It is not fair to say that Donna can't cook.
She can microwave popcorn and frozen lasagna. She can make instant coffee. And she can cook vegetarian chili for 24, using a recipe she got from her college roommate.
But she cannot scramble eggs, boil pasta or broil chicken. This smart, energetic, 25-year-old lawyer is helpless in the kitchen. What's more, she couldn't care less.
And she's not alone.
In recent years, educators have talked about cultural illiteracy and mathematical illiteracy. Now cooking teachers, food writers and dietitians are talking about culinary illiteracy and the fact that they are meeting a group of people in their 20s who can't and don't cook at all.
"We're looking at the first generation of cooking illiterates," said cookbook writer Irena Chalmers. "They don't cook and they don't see why they should, any more than they should cut their own hair or clean their own clothes. There's a whole population that has no contact with their food until they peel back the top of a frozen dinner."
She is talking about women, of course. Although there have been changes in the kitchen, it is still more of a surprise when a man does cook than when he doesn't.
These women don't cook because they don't have to. They can eat out, take out from gourmet shops, supermarkets, pizzerias and restaurants, warm up shelf-stable and refrigerated foods or microwave frozen dinners. If nothing else is available, there is always the salad bar, the bran muffin and the pint of Haagen Dazs.
And they can't cook because their mothers didn't cook.
"Traditionally, young women learned to cook at home from their mothers," said food historian Alice Ross, who is studying American women and domesticity. "By the time they were 11 or 12 they could, and did, do everything their mothers could do."
When social changes made greater demands on women's skills, they turned to cooking schools and books to teach them newer, more elegant ways to cook and set a table. But their basic cooking knowledge came from their mothers. Night after night, they were in the kitchen while she made dinner, and without realizing it they absorbed her way of washing lettuce and cleaning chicken.

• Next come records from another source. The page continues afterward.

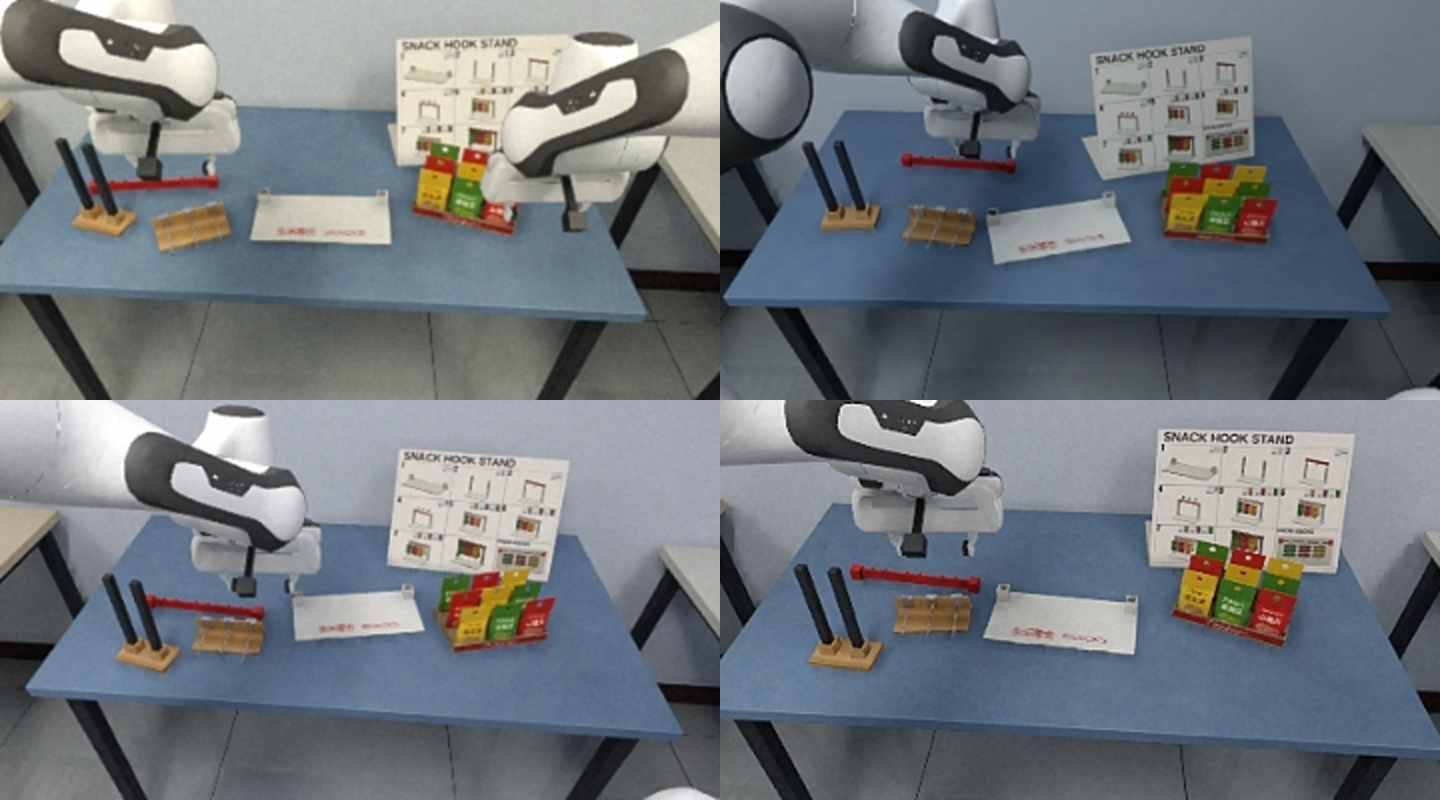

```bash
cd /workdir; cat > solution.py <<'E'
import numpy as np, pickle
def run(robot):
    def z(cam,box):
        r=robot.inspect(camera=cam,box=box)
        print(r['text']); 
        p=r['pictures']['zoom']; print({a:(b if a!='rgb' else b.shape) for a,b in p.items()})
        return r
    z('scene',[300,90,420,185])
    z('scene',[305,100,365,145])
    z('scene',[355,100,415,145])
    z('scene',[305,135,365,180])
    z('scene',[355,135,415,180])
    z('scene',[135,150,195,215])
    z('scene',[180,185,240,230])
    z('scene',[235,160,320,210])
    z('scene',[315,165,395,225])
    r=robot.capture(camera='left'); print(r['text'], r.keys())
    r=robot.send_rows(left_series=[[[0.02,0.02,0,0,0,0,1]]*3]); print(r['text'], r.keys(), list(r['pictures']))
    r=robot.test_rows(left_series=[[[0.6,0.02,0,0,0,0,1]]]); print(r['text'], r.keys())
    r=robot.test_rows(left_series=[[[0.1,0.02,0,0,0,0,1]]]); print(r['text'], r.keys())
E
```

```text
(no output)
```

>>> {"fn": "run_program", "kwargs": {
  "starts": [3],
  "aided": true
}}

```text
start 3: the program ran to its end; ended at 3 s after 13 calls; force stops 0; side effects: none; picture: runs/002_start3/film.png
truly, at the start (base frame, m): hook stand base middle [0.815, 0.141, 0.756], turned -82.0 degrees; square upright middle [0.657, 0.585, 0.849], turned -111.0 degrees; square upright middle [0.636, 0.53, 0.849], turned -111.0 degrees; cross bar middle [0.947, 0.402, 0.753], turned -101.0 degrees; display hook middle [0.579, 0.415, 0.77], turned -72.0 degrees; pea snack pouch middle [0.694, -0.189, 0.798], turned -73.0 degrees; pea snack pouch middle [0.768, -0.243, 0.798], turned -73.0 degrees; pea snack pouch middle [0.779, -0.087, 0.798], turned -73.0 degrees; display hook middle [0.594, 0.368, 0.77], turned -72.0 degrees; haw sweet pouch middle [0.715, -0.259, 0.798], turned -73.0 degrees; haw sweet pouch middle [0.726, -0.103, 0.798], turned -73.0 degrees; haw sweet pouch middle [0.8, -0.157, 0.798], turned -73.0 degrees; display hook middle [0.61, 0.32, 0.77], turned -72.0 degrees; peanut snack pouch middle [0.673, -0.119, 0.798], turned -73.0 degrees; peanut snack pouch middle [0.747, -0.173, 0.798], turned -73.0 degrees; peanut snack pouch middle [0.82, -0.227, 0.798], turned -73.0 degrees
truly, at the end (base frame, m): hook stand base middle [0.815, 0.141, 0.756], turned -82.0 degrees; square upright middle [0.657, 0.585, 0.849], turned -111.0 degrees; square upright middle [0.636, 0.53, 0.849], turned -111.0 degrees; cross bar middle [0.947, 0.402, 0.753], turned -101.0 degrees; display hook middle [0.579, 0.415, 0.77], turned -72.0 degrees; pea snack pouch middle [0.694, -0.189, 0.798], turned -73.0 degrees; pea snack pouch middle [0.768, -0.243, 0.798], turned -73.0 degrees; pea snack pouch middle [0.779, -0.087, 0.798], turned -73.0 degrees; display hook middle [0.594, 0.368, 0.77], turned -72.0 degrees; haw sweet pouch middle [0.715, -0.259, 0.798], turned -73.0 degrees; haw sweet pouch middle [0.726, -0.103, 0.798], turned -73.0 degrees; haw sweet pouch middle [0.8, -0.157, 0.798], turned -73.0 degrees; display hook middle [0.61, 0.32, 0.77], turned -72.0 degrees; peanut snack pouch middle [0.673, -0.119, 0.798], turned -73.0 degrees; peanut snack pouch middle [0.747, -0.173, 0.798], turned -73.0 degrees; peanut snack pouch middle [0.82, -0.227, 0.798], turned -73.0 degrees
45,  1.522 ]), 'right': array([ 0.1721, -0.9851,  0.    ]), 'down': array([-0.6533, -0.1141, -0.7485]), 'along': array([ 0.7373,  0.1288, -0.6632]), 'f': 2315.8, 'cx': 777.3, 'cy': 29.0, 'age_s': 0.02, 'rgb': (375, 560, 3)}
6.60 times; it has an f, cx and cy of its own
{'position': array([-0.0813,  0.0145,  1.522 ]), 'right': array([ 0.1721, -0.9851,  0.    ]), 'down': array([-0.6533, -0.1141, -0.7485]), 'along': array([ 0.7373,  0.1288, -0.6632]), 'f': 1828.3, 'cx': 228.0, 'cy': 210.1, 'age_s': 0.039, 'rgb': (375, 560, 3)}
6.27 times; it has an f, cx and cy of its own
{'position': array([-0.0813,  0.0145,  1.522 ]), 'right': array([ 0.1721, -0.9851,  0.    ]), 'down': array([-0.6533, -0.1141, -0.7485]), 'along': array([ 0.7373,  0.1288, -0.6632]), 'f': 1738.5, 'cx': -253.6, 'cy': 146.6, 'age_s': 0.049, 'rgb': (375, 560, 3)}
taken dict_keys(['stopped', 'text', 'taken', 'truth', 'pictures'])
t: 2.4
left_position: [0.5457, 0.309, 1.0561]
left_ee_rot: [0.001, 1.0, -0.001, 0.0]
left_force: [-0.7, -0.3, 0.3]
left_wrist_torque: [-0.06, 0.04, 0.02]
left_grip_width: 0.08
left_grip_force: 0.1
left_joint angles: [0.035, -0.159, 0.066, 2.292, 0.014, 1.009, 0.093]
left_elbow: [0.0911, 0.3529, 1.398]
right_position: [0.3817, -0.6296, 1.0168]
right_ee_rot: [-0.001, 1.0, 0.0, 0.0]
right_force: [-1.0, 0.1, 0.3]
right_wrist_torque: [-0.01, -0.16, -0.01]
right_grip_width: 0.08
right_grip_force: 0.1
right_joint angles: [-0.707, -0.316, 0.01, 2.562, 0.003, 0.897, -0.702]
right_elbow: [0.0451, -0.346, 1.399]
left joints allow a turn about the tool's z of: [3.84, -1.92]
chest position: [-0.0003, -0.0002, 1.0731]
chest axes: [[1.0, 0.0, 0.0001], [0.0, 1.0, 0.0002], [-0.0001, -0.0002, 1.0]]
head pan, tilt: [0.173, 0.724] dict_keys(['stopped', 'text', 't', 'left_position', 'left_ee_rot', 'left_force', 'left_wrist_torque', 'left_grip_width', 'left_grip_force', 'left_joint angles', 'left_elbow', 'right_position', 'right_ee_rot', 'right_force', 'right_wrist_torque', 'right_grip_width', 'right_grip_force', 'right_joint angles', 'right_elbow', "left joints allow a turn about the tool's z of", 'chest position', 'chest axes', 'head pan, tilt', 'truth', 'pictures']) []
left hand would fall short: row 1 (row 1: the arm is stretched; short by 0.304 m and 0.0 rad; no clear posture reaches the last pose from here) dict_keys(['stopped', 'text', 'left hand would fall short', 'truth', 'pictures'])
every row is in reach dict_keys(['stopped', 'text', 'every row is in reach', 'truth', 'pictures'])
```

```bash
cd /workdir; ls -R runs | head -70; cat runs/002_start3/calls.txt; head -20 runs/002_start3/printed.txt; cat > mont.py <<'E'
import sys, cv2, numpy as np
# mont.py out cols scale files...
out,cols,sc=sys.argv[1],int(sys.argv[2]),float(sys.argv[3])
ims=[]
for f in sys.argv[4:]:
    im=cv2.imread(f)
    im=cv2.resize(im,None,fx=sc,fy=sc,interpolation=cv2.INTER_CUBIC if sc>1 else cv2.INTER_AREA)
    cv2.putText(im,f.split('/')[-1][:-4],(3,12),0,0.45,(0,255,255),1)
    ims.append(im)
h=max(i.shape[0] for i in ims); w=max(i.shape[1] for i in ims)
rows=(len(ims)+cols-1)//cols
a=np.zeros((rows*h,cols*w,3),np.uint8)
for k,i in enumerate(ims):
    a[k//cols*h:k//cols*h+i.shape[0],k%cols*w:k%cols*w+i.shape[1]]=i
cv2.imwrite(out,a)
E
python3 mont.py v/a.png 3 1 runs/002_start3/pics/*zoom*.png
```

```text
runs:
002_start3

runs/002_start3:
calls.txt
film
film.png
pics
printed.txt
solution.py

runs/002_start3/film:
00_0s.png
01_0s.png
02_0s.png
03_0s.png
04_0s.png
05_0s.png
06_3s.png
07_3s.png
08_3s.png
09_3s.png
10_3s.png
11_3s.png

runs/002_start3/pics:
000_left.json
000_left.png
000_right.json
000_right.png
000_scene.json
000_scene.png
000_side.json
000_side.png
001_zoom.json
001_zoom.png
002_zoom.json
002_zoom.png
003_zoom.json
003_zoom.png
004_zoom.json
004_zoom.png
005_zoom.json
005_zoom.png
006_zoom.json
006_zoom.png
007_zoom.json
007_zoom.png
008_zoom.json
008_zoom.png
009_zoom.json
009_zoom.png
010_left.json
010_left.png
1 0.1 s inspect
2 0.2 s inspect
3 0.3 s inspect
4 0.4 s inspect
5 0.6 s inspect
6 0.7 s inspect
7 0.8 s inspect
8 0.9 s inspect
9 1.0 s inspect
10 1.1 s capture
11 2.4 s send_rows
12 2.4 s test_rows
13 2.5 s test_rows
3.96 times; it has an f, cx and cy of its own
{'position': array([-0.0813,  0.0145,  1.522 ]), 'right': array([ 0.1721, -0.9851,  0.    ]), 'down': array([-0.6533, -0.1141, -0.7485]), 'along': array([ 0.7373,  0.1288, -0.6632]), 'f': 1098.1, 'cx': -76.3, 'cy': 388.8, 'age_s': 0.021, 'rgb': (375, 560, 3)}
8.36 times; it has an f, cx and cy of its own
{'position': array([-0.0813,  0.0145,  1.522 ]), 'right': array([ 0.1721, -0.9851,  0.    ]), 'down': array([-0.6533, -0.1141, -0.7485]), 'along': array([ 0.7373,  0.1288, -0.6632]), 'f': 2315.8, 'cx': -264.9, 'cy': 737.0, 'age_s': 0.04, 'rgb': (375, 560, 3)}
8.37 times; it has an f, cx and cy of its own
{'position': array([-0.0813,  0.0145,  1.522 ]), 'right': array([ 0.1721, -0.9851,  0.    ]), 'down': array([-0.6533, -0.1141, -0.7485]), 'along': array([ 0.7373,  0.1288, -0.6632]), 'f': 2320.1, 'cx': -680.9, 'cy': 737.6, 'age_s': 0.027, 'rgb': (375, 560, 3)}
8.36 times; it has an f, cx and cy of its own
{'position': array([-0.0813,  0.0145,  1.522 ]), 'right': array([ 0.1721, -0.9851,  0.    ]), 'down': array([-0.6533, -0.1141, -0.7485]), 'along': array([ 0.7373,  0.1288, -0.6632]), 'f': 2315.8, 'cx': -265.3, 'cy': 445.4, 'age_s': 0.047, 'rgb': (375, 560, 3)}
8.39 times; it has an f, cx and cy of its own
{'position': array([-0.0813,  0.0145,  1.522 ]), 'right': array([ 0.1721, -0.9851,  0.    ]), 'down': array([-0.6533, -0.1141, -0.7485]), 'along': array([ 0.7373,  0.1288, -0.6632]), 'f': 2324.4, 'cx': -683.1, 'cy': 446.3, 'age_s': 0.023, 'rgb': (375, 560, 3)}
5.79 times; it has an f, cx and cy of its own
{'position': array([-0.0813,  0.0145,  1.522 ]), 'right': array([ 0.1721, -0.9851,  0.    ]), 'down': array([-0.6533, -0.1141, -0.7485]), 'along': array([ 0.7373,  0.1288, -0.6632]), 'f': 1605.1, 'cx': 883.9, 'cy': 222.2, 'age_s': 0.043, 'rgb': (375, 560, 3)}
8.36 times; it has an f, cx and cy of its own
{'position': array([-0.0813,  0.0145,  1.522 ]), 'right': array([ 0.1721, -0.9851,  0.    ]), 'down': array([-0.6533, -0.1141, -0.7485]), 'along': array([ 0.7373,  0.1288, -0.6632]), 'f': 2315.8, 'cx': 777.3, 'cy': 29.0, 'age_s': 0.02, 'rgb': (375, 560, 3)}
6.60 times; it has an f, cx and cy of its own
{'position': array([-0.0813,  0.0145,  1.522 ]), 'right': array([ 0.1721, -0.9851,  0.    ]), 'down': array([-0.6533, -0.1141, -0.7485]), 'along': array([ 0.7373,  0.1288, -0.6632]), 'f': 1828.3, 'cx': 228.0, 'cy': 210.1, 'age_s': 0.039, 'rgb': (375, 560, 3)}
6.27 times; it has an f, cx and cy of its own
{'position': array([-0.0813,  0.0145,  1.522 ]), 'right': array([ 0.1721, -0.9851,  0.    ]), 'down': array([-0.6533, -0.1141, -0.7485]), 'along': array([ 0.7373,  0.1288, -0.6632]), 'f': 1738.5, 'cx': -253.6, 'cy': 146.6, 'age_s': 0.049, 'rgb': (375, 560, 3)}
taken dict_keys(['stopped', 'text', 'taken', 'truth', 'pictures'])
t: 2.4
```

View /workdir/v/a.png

Now, said cooking teacher Peter Kump, he gets students whose mothers didn't cook at all. "They stopped because they were working and because it was modern to use TV dinners and convenience foods. And there was a time in the '60s and '70s when it was smart for a woman not to be able to cook, just as it was smart for a woman not to be able to type."
"My mother was from the 'I-hate-to-cook generation,' so I'm from the 'I-don't-know-how-to-cook generation,' " said Robin Soslow, author of "The Official Single Woman's Cookbook" (Corkscrew Press). "She could cook but didn't want to, because she was a liberated working woman. She used to tell me to go study and not waste my time in the kitchen."
Cooking schools have had to adapt to the new culinary illiteracy. Kindergarten-level courses fill up, while enrollment in advanced courses lags. Carol Brock, coordinator of food and entertaining for the Adult Education program of the Great Neck Schools on New York's Long Island, said that she will add introductory courses next spring, hoping to catch the interest of students who need to learn how to boil water.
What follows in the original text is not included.